We like to walk along the beach front promenade in the evening. Sometimes Kuba will go for a quick dip in the sea, and then we’ll toss the frisbee around until he dries off. Usually, we stick to the Playamar beach area just past Playa del Bajondillo because there’s plenty of free space for frisbee and palm trees for shade, but last week we decided to walk the other way on the promenade, South of Torremolinos toward Benalmádena and Fuengirola.
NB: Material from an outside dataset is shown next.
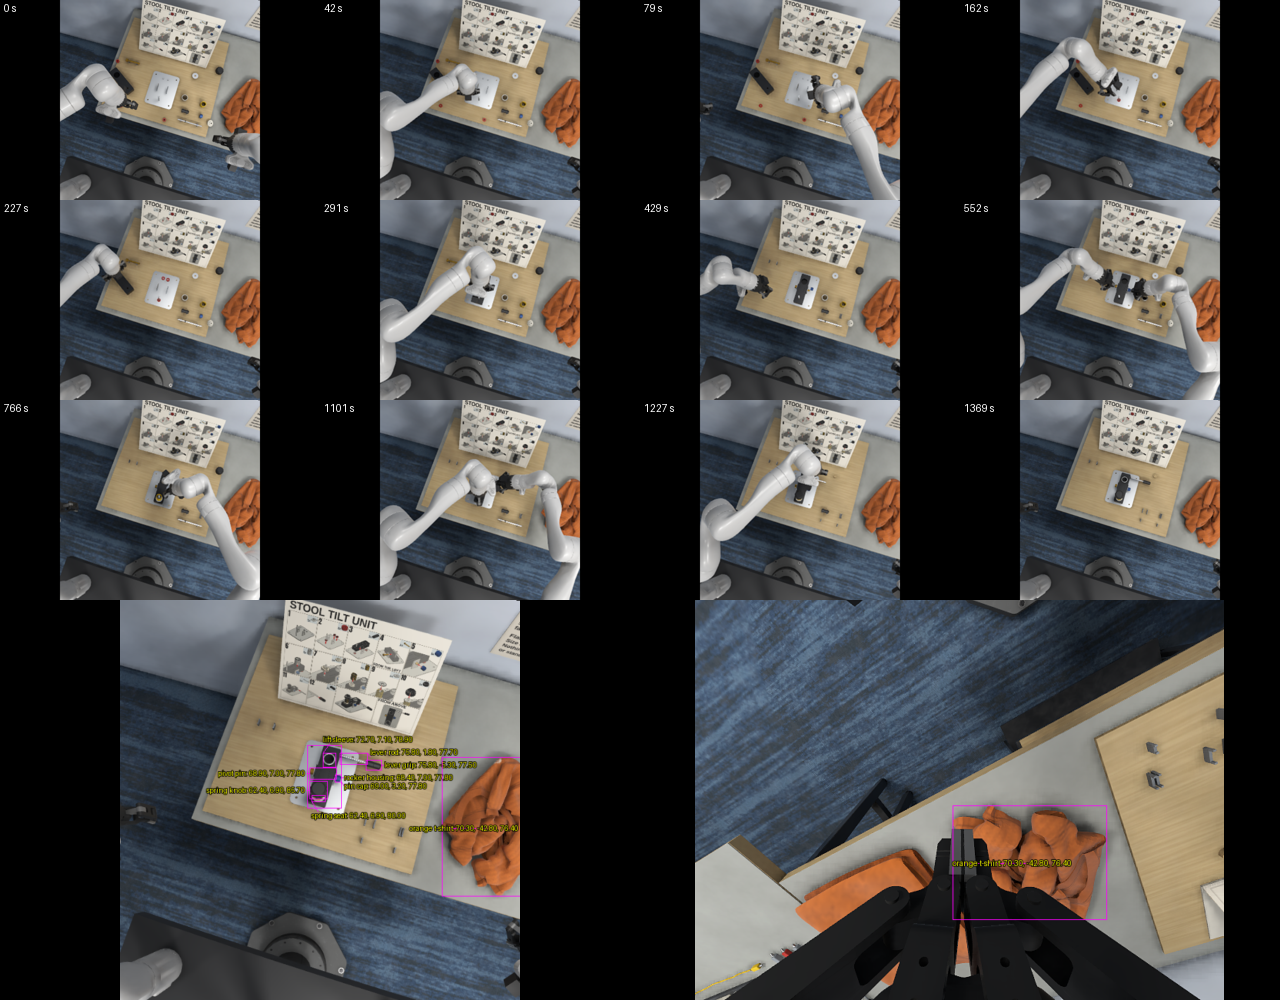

Playa de la Carihuela didn’t seem as busy as the Bajondillo area, but it was still lined with plenty of cafés and shops. Unlike the promenade that goes along Playa del Bajondillo and Playamar, the promenade here was strictly for pedestrians only, as bikes were directed down another path. We’ll need to investigate this alternative path further as we hope to rent bikes one of these days.

We definitely prefer strolling along the beach during the week as it’s less busy. Even though we don’t visit the beach every day, I’m glad we have the opportunity to do so because the beaches here remind me of those in California. The palm trees remind me of the beaches in Santa Barbara; the wide sandy beaches remind me of Venice Beach. I feel right at “home” here. 😉

el Festival de las Culturas

This past weekend the 2nd annual Festival de las Culturas took place in Torremolinos in the Plaza de la Nogalera from Thursday to Sunday. We found out about this festival thanks to Facebook, as we regularly browse through local events just in case we find something interesting.

Various countries were represented in this festival (I think I counted 16) including Mexico, the US, Thailand, and India, among others. Typically they were represented with a food stall or artisan crafts but also with music and dance performances. We didn’t spend much time here since most of the food was meat-heavy (and the smell of grilled meat put us off) but we couldn’t resist these colourful umbrellas.


Visiting local events like this is fun because it makes us feel less like tourists. I’m sure plenty of tourists enjoyed this event as well, but listening to music and unwinding in the plaza, which happens to be a few minutes walk from our flat, is a nice feeling. We’re never in a rush here since we have three months to soak it all in. 🙂

vegan popsicles in Fuengirola


Fuengirola is a quick train ride down the coast so we figured why not explore the city for the first time.

Based on what I found as I browsed HappyCow, Fuengirola is full of vegan-friendly shops and cafés. A vegan-friendly popsicle shop, named Stickhouse, piqued my interest. Kuba and I both tried the chocolate popsicle, and we opted to have it freshly dipped in chocolate and rolled in almonds. Yum!

Not all of Stickhouse’s popsicles are vegan, however, but several of the fruit and chocolate ones were. The man working there was very friendly and knowledgeable about the vegan options. I haven’t had a dipped chocolate popsicle like that in years, so I was happy to indulge. 🙂

In the end, we didn’t find much else to do in Fuengirola besides walking along the beach. We just prefer the quieter beaches of Torremolinos, I guess!

That being said, I wouldn’t mind returning to Fuengirola at some point to tour the Castillo de Sohail since entry is free. (It’s open Tuesday to Sunday from 10:00 – 14:00.)

the week ahead

This week we plan to visit Nerja (another resort town east of Málaga on the coast) for a hike up the Rio Chillar. We don’t have anything else set in stone besides a day trip to Madrid on the 27th. This will be my third time in the city. We are meeting up with another nomadic vegan couple, as well as revisiting some of my favourite sites. Madrid will always be special to me because it was my first trip to Madrid that inspired me to quit my job in the States and start downsizing my life. 🙂

We are considering visiting Granada or Sevilla as well. Do you have any recommendations for these cities or any other cities in Spain?